In this way, the outline of the core material 335 extends towards the edge 338 on
the inner face 333 of the front end portion 331 of the ground electrode 330, while
avoiding overlapping with the outline (or a virtual outline regarded as the outline
of the bonding face) of the bonding face of the electrode tip 91. Thus, heat can be
successfully conducted from the front end portion 331 of the ground electrode 330,
thereby preventing the deterioration in the bonding strength of the electrode tip
91.
[0044] However, the above description will not limit the state where the outline (or a virtual
outline regarded as the outline of the bonding face) of the bonding face of the electrode
tip 91 defined by projecting the bonding face onto the inner face 33 and the outline
of the core material 35 are not in contact with each other. As in the embodiment,
even if the outline of the electrode tip 91 overlaps with that of the core material
35 in the thickness direction, the proportion of the core material 35 occupying in
the outline of the electrode tip 91 can be lowered by way of forming at least either
the point F or the point H on the outline of the core material 35 defined by projecting
the core material 35 onto the inner face 33 so as to extend towards the front end
side of the ground electrode 30 with respect to the point G. That is, even in such
a composition, the heat generated at the time of the resistance welding is unlikely
to be drawn by the core material 35, thereby preventing the deterioration in the bonding
strength.
[Description of Reference Numerals]
[0045]
- 10:
- insulator
- 12:
- axial bore
- 20:
- center electrode
- 30:
- the ground electrode
- 31:
- front end portion
- 32:
- rear end portion
- 33:
- the inner face
- 35:
- the core material
- 50:
- metal shell
- 91:
- electrode tip
- 100:
- spark plug
1. A spark plug (100), comprising:
a center electrode (20);
an insulator (10) having an axial bore (12) which extends along an axial direction
(O) of the center electrode (20) and accommodates the center electrode (20) therein;
a metal shell (50) surrounding the insulator (10) in a radial direction so as to hold
the insulator (10) therein; and
a ground electrode (30) having one end (32) bonded to the metal shell (50) and the
other end (31) bent so that a side face (33) of the ground electrode (30) is located
opposed to the center electrode (20), and accommodating a core material (35) which
extends from one end (32) to the other end (31) of the ground electrode (30) along
a first direction (P),
characterized in that
, when an outline of the core material (35) is defined by projecting the core material
(35) onto the side face (33) of the other end (31) of the ground electrode (30), at
least either a second part (F) located on a first segment (AB) side in a second direction
(Q) and close to the edge (38) of the other end (31) of the ground electrode (30)

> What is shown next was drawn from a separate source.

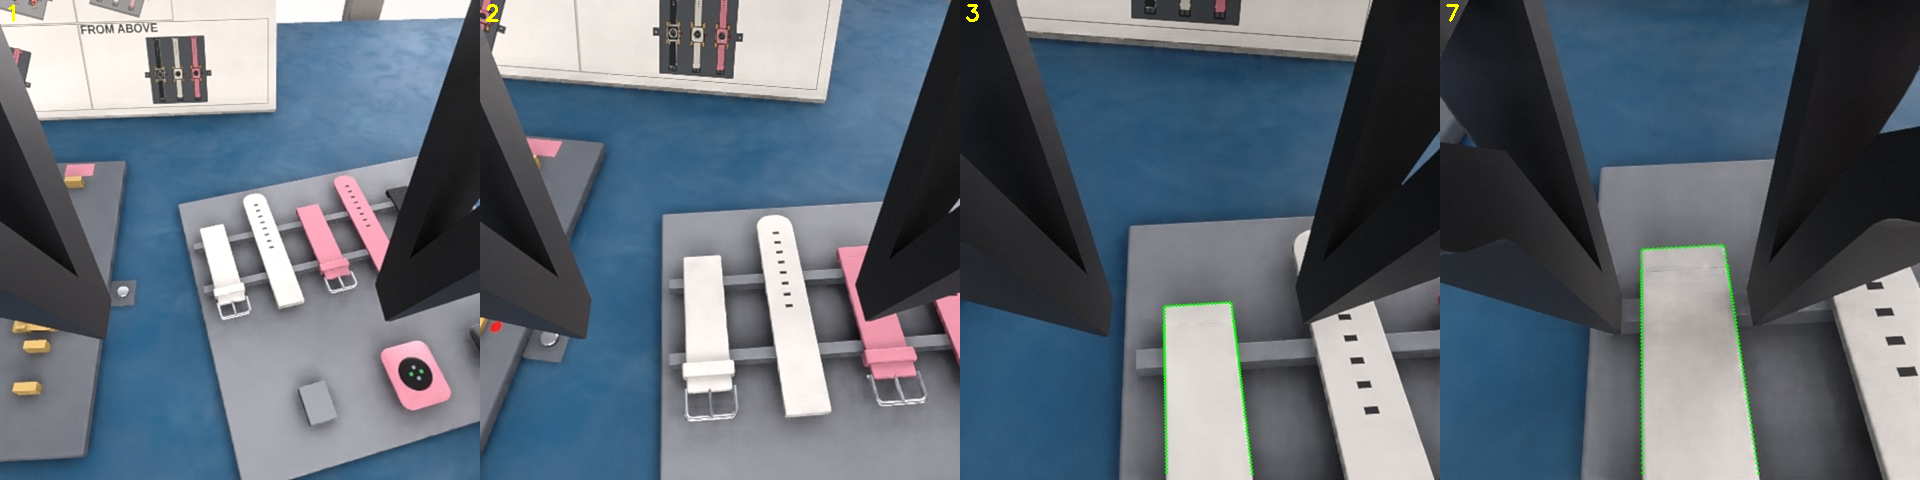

or a third part (H) located on a second segment (DE) side in the second direction
(Q) and close to the edge (38) of the other end (31) of the ground electrode (30)
is disposed on a side towards the edge (38) of the other end (31) of the ground electrode
(30) with respect to a first part (G) located in a center with respect to the second
direction (Q), which is perpendicular to the first direction (P), on a third segment
(BFGHE) that connects the first segment (AB) and the second segment (DE) at the edge
(38) of the other end (31) both of which constitute the outline of the core material
(35) and extend along the first direction (P).
2. A spark plug (100) according to claim 1,
wherein an electrode tip (91) is bonded to the side face (33) of the other end (31)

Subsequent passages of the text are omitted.